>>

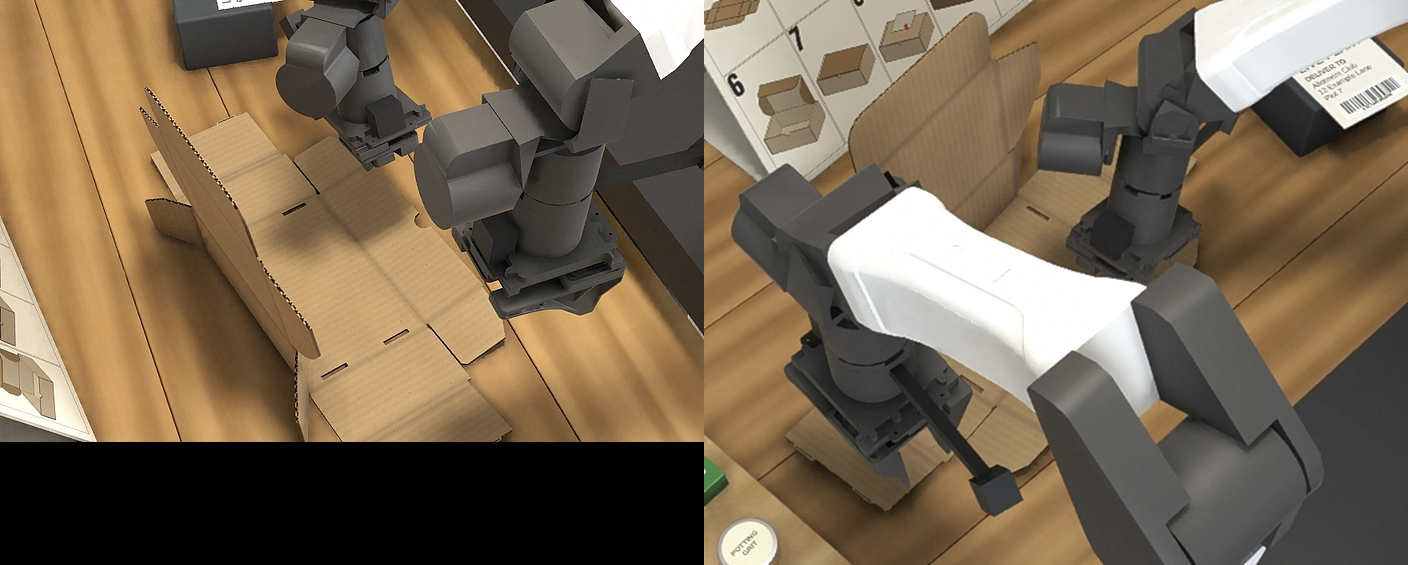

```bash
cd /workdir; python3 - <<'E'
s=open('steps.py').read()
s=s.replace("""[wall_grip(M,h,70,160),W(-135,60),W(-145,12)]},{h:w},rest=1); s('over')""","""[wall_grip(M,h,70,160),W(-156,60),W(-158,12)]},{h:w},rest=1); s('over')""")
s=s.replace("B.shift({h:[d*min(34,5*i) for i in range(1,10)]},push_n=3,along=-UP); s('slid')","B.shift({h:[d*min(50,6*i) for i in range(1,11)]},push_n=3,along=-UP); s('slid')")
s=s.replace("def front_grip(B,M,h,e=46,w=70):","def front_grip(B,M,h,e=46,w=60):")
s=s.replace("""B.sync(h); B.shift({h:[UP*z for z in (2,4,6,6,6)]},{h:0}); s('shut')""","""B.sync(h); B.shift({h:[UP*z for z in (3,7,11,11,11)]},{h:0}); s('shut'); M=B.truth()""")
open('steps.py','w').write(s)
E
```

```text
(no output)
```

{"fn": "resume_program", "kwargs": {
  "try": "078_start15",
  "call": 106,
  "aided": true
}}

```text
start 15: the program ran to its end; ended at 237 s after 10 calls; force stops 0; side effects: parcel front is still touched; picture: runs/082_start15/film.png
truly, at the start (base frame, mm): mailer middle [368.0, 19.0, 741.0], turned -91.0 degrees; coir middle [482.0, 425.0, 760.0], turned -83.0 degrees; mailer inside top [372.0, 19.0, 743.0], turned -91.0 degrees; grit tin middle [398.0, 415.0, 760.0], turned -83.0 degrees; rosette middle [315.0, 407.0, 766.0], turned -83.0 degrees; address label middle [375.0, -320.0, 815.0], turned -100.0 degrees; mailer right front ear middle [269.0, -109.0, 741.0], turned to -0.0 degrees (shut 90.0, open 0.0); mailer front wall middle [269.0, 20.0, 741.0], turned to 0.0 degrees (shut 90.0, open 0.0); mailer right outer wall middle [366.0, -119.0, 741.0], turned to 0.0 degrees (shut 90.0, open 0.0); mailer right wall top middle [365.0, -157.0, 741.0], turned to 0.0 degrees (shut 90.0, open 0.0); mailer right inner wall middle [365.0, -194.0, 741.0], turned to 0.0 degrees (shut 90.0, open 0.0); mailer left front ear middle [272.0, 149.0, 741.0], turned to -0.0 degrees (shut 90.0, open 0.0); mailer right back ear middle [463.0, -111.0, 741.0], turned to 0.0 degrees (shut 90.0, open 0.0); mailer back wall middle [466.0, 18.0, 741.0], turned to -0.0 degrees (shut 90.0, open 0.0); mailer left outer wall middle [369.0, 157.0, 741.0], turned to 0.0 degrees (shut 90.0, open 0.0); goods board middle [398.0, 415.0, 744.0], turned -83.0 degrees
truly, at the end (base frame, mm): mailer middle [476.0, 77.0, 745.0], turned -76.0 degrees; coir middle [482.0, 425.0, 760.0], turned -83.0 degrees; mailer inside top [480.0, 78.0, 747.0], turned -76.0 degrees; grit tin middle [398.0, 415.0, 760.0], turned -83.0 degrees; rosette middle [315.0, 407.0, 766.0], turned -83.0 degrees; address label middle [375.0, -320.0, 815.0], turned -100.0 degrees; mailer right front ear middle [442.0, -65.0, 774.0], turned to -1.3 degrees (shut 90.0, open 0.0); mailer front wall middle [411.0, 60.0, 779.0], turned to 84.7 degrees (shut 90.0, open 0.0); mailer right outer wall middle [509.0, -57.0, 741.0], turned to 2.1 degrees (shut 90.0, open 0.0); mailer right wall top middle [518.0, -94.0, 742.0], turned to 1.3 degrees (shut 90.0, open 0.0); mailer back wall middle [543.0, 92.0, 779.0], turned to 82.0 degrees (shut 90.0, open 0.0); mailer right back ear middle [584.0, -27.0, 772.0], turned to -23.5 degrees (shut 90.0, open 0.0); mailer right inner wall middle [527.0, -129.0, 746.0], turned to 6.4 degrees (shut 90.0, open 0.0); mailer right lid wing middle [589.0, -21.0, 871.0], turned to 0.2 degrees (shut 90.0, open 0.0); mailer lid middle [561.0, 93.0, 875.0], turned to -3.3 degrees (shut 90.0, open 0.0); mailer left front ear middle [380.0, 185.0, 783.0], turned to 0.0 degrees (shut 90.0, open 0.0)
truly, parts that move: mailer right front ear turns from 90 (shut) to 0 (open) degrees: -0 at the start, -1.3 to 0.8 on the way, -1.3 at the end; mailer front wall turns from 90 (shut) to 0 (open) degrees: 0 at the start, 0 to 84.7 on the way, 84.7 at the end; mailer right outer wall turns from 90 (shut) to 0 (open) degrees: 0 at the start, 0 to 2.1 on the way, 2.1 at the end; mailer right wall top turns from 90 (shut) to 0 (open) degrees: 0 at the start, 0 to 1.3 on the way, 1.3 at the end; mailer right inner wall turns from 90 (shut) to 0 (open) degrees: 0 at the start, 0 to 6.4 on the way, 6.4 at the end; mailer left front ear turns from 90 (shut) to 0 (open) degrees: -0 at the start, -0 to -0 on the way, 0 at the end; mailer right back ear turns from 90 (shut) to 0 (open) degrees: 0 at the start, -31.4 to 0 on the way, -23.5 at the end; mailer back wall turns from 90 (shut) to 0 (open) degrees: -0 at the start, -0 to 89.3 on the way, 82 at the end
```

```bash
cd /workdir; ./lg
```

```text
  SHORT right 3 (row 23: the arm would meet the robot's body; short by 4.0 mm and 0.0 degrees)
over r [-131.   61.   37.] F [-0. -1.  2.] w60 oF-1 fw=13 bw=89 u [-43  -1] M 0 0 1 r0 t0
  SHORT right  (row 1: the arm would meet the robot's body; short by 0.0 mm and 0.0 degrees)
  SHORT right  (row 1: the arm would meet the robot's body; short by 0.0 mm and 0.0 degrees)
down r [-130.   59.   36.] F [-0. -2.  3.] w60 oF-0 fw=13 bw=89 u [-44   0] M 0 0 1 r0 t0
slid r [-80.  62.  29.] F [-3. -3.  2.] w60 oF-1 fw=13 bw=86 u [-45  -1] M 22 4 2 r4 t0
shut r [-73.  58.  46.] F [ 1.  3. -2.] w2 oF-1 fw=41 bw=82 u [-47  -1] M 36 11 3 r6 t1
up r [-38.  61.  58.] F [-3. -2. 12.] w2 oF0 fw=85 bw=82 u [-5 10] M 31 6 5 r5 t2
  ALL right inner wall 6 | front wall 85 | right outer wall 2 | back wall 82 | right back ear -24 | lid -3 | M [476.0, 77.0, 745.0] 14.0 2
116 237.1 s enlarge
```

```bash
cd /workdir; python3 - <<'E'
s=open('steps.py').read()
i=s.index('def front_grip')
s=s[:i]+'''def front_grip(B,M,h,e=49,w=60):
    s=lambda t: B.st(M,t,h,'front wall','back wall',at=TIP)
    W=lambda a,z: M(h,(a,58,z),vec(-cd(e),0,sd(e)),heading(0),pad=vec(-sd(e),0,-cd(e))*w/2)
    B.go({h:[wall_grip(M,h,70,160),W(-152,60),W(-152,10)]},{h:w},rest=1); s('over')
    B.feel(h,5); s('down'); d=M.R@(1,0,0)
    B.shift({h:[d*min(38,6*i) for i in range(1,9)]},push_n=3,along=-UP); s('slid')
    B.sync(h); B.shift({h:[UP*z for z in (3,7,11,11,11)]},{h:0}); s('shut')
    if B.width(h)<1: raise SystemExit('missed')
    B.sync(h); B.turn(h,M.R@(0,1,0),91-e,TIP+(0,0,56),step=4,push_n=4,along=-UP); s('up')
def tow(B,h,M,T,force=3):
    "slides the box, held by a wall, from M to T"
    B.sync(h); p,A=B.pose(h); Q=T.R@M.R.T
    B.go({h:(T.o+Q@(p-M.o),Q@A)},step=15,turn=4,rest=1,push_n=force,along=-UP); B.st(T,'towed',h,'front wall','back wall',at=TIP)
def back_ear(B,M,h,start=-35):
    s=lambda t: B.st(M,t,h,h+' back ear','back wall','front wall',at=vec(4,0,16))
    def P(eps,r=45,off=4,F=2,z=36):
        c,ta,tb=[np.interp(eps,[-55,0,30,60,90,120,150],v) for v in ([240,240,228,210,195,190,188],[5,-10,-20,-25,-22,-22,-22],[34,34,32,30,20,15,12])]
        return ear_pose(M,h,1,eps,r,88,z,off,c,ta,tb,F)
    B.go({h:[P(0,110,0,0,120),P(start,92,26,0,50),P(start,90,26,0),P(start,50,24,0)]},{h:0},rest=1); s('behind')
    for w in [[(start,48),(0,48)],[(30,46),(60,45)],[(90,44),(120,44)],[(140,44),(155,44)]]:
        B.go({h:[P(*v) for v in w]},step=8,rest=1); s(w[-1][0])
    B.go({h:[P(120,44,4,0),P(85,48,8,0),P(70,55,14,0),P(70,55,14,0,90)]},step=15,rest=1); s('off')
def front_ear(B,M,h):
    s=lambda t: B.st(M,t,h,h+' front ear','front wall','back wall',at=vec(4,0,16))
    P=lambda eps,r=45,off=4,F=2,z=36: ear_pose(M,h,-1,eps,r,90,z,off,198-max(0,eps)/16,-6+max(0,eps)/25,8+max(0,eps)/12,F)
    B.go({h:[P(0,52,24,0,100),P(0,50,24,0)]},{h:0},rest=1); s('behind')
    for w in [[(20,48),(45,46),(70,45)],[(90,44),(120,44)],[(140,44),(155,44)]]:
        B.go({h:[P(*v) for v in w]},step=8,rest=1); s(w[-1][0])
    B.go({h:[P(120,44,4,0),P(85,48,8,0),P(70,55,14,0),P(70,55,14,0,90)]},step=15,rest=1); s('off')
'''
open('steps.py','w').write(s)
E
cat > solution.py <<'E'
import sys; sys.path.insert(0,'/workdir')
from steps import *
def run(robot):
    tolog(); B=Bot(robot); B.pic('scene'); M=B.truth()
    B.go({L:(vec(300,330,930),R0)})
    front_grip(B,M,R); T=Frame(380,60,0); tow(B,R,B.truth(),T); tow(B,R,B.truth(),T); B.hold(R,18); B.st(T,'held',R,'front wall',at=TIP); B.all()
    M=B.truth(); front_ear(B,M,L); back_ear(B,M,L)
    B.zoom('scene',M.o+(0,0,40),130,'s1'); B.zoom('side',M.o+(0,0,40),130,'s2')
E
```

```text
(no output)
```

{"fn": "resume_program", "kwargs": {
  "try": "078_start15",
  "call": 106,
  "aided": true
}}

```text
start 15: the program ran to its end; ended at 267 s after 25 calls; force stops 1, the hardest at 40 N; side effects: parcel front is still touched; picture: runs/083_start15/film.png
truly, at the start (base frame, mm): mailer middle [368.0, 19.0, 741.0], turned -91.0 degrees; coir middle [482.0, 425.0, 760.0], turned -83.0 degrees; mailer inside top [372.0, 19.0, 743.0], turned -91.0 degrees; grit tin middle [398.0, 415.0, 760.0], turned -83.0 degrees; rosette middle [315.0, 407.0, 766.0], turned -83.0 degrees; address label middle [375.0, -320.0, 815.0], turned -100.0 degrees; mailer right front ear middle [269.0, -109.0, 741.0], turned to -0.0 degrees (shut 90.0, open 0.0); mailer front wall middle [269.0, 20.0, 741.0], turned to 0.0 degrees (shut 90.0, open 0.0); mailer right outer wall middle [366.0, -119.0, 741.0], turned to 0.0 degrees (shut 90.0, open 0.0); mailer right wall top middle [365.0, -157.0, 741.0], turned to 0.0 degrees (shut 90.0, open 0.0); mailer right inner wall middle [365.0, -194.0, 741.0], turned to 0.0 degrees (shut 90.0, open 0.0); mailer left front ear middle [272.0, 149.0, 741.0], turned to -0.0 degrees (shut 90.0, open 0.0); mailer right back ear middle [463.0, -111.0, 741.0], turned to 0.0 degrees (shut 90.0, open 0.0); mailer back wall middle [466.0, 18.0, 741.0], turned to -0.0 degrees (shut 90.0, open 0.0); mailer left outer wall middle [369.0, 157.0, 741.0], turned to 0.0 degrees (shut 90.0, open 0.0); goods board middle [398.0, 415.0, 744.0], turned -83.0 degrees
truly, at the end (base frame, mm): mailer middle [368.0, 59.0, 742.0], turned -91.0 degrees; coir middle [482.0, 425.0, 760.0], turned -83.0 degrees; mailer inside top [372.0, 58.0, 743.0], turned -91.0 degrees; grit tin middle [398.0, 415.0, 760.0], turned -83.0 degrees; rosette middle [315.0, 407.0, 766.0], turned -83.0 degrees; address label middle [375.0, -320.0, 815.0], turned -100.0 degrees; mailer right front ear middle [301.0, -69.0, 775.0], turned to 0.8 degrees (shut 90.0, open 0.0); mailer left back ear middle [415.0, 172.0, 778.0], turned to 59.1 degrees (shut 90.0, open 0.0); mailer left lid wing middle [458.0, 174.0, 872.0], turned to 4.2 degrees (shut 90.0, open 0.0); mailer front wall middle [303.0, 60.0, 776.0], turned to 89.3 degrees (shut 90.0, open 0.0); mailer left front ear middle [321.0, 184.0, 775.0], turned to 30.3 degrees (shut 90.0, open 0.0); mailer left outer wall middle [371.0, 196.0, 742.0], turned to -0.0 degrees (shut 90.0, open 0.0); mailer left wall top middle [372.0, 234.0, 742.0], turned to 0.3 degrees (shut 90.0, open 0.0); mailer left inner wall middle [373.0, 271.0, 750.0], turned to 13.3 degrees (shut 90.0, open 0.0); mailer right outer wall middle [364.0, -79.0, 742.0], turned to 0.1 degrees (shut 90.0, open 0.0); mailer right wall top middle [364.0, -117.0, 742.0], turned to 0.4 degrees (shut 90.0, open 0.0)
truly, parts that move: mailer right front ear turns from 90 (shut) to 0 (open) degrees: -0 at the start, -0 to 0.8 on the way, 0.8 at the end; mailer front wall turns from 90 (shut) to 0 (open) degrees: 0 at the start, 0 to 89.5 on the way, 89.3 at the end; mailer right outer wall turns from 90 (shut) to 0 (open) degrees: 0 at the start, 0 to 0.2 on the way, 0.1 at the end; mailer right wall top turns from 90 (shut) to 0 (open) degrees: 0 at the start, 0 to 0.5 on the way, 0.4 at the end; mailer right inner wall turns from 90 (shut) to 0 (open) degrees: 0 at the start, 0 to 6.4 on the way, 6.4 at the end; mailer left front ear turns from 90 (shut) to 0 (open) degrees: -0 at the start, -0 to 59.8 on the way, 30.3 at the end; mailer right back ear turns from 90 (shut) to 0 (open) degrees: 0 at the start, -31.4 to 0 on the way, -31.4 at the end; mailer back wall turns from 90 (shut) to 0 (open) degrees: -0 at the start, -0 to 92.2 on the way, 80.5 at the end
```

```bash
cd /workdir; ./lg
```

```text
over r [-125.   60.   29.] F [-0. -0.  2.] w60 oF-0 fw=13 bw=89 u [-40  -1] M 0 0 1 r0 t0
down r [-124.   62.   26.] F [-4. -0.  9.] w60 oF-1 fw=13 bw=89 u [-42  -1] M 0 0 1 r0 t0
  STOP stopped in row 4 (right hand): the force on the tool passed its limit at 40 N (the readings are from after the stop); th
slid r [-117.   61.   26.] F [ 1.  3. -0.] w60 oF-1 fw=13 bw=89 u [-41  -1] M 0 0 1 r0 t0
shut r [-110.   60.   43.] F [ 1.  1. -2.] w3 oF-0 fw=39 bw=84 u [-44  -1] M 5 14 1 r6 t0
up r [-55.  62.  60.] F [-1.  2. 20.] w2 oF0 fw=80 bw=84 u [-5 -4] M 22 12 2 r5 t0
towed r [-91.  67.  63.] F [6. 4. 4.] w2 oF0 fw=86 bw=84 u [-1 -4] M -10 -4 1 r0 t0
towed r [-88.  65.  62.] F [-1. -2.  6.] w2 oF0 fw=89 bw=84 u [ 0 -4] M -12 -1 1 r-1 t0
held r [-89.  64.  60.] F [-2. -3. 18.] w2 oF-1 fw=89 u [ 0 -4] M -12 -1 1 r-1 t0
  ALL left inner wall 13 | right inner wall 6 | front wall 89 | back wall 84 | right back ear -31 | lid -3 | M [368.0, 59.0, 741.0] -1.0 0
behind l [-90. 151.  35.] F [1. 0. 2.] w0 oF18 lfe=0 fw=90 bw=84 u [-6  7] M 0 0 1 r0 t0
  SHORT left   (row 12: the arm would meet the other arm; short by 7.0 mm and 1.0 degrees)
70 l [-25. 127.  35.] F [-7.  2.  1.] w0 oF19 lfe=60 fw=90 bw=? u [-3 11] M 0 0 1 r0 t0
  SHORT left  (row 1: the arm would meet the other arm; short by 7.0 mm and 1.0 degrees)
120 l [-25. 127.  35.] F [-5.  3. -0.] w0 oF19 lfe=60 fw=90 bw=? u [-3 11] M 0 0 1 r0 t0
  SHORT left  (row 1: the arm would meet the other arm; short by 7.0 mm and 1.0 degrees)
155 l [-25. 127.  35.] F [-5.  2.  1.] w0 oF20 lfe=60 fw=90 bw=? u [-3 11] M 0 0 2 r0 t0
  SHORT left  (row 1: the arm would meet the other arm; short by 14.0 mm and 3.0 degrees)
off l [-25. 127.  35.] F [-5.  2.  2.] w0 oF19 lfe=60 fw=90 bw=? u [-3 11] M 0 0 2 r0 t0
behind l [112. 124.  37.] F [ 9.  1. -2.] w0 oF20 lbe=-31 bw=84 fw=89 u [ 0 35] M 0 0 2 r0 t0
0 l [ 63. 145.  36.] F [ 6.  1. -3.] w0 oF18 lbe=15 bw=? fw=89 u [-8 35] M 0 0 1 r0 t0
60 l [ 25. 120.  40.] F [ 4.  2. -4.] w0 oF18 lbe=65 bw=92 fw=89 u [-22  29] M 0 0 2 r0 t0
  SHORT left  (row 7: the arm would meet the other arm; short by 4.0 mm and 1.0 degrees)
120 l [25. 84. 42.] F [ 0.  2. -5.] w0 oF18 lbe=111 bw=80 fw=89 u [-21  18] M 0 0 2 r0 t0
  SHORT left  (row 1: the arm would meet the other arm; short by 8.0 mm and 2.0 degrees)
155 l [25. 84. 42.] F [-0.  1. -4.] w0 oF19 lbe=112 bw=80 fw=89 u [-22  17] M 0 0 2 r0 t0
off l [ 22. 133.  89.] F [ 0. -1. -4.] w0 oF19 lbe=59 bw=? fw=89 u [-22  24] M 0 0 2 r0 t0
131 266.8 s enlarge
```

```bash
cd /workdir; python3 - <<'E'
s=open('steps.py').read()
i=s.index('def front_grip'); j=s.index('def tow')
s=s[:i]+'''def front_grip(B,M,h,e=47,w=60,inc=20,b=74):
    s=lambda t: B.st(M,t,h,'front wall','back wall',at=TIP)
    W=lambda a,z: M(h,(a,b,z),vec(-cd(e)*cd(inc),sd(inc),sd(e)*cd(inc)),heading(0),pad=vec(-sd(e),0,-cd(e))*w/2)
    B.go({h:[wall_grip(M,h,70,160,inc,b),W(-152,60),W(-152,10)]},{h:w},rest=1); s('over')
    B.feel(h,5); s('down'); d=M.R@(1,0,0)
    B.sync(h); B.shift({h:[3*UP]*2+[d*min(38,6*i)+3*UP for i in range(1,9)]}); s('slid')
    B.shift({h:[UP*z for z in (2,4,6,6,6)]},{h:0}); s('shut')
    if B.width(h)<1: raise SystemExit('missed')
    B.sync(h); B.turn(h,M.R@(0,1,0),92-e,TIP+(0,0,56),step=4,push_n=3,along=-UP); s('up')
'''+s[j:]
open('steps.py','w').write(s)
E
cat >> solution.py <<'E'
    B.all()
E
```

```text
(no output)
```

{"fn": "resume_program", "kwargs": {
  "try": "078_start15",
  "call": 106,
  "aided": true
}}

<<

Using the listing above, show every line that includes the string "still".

start 15: the program ran to its end; ended at 237 s after 10 calls; force stops 0; side effects: parcel front is still touched; picture: runs/082_start15/film.png
start 15: the program ran to its end; ended at 267 s after 25 calls; force stops 1, the hardest at 40 N; side effects: parcel front is still touched; picture: runs/083_start15/film.png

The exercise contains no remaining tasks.